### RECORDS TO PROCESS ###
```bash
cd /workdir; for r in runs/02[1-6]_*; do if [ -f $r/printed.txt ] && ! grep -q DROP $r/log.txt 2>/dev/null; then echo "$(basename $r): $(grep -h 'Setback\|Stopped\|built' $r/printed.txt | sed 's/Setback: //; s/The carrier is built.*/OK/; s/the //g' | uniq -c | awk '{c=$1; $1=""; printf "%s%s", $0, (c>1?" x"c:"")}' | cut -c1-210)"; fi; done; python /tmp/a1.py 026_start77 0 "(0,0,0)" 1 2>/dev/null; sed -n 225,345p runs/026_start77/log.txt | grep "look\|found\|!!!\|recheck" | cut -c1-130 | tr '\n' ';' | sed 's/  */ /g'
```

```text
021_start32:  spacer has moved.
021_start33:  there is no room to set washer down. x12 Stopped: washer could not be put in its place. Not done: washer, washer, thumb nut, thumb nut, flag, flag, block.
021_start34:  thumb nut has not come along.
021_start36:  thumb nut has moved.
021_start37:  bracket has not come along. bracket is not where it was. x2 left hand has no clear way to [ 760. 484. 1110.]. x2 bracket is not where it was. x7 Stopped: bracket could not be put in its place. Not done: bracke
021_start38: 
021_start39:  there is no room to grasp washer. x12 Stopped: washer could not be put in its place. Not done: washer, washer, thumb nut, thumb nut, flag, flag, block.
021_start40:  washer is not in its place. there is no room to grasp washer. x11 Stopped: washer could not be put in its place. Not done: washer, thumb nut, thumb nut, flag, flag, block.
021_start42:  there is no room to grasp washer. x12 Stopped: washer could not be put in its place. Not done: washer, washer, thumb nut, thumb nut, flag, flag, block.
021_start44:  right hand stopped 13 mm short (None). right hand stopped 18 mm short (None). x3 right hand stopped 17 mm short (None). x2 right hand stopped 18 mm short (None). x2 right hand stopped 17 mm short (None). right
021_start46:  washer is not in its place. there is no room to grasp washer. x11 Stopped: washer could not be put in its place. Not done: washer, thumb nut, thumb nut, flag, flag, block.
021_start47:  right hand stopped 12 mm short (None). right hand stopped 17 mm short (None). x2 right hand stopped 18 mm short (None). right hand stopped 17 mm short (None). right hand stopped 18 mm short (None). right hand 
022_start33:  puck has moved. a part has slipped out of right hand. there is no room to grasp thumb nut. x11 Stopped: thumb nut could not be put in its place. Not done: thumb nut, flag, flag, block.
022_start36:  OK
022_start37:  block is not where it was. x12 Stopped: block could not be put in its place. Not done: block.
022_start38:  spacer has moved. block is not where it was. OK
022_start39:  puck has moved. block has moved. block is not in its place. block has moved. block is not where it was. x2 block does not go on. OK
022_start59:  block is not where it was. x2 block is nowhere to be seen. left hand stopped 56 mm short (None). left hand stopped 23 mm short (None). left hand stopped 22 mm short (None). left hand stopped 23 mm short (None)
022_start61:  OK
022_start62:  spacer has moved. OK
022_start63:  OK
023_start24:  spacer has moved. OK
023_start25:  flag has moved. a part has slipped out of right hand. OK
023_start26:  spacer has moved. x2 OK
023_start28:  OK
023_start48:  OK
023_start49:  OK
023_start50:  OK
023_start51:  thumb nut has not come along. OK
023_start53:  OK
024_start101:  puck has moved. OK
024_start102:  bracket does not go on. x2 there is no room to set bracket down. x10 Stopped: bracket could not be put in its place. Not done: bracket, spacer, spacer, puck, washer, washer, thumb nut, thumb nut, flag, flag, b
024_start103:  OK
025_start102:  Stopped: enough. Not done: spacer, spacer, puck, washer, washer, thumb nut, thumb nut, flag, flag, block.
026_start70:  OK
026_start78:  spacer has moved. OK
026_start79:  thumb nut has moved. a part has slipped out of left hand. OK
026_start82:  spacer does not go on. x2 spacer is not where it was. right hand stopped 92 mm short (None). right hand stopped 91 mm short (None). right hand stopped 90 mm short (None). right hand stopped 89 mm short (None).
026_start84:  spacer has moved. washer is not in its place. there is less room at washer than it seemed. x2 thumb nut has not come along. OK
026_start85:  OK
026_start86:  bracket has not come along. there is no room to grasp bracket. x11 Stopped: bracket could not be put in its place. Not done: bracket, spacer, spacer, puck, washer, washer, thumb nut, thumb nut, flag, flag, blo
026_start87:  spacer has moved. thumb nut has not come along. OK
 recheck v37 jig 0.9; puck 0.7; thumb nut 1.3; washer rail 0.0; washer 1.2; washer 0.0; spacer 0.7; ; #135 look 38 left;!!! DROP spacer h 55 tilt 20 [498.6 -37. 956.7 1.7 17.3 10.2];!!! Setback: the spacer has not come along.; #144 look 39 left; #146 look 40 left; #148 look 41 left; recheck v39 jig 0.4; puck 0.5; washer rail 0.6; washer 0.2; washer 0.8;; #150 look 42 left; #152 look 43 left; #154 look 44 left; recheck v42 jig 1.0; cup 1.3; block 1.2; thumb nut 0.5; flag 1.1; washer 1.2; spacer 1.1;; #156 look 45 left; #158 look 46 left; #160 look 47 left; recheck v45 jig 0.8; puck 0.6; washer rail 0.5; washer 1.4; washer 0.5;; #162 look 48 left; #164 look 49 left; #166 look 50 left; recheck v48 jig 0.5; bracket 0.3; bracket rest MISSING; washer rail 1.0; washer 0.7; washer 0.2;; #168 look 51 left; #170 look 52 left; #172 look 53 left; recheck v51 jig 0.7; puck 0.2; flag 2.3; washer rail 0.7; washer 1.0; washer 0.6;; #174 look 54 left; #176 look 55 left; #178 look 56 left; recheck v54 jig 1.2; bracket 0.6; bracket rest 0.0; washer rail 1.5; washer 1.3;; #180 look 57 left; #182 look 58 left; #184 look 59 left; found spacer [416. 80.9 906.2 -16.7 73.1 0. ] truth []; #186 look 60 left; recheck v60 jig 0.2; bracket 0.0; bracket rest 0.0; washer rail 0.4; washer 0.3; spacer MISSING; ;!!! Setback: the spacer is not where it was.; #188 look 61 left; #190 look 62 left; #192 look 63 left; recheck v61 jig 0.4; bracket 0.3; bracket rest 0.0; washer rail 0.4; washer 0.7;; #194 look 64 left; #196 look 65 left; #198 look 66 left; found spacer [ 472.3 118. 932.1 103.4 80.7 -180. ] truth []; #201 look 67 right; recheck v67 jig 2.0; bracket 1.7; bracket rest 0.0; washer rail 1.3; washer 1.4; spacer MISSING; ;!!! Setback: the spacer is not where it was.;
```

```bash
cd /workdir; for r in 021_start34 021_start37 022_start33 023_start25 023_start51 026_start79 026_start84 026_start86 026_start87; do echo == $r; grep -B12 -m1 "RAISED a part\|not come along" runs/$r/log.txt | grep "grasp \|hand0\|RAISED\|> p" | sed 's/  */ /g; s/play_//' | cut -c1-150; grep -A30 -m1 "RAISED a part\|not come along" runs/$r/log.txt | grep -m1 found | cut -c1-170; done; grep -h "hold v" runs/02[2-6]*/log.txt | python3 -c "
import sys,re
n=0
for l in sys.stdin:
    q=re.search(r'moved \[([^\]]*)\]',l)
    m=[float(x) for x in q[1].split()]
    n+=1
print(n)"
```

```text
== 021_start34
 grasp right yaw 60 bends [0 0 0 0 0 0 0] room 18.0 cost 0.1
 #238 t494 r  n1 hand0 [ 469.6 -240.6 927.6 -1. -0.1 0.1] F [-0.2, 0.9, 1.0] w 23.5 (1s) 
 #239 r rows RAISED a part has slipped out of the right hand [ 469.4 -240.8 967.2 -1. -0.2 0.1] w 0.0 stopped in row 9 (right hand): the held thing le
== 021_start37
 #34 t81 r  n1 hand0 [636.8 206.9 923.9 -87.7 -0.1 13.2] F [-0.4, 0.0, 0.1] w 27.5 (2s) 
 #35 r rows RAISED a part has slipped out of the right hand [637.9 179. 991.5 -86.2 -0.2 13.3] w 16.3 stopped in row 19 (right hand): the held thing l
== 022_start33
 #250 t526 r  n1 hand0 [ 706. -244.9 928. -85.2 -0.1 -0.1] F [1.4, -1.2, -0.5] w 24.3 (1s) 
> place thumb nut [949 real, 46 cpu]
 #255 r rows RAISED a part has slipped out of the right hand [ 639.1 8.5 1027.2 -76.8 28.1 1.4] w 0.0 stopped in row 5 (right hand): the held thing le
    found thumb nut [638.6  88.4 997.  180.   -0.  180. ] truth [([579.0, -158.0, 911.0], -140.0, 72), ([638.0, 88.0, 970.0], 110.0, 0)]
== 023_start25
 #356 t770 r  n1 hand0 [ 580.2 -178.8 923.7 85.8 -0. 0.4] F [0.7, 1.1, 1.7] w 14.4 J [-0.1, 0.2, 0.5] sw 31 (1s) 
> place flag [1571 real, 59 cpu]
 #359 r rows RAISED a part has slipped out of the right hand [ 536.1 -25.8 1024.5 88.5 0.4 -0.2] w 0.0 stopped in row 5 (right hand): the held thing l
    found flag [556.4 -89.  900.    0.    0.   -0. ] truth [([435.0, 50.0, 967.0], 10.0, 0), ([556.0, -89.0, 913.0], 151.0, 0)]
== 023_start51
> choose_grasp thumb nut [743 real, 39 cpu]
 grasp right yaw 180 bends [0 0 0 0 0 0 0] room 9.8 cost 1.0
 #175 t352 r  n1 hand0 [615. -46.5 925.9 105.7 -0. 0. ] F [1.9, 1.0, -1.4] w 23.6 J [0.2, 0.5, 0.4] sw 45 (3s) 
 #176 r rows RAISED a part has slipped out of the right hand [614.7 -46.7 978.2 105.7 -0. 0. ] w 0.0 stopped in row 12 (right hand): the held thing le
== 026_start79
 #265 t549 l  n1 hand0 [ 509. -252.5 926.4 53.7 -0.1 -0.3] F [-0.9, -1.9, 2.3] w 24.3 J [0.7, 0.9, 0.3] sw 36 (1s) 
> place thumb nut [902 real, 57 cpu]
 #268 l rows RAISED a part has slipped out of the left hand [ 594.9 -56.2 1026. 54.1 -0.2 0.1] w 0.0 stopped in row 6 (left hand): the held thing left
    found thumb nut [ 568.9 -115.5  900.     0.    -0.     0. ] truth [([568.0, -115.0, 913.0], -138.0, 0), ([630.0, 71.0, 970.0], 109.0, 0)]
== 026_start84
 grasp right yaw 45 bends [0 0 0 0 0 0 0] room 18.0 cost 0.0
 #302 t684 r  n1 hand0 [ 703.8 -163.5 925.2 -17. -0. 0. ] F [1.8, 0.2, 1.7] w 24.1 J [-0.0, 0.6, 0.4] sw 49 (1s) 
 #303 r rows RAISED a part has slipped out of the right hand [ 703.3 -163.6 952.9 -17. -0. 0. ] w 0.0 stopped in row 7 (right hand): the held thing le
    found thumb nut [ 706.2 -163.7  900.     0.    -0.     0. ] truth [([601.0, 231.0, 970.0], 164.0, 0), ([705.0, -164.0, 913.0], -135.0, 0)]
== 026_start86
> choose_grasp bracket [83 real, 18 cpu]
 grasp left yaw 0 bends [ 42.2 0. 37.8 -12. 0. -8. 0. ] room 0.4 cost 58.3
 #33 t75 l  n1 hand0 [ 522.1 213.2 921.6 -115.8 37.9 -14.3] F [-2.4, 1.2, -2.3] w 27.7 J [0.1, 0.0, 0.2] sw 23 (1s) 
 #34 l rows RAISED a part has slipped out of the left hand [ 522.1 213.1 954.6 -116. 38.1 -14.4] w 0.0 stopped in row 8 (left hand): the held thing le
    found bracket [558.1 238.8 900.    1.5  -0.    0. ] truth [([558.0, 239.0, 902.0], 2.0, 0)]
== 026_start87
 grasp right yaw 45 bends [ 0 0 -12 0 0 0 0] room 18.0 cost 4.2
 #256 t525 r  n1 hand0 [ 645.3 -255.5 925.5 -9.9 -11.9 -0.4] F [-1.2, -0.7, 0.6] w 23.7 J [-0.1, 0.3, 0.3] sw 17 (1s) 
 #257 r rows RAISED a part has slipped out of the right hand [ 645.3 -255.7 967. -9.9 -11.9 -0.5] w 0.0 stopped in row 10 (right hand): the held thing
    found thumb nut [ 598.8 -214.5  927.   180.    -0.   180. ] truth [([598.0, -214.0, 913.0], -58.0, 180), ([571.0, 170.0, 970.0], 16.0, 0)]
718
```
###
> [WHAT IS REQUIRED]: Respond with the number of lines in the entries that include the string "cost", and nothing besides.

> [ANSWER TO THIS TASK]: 5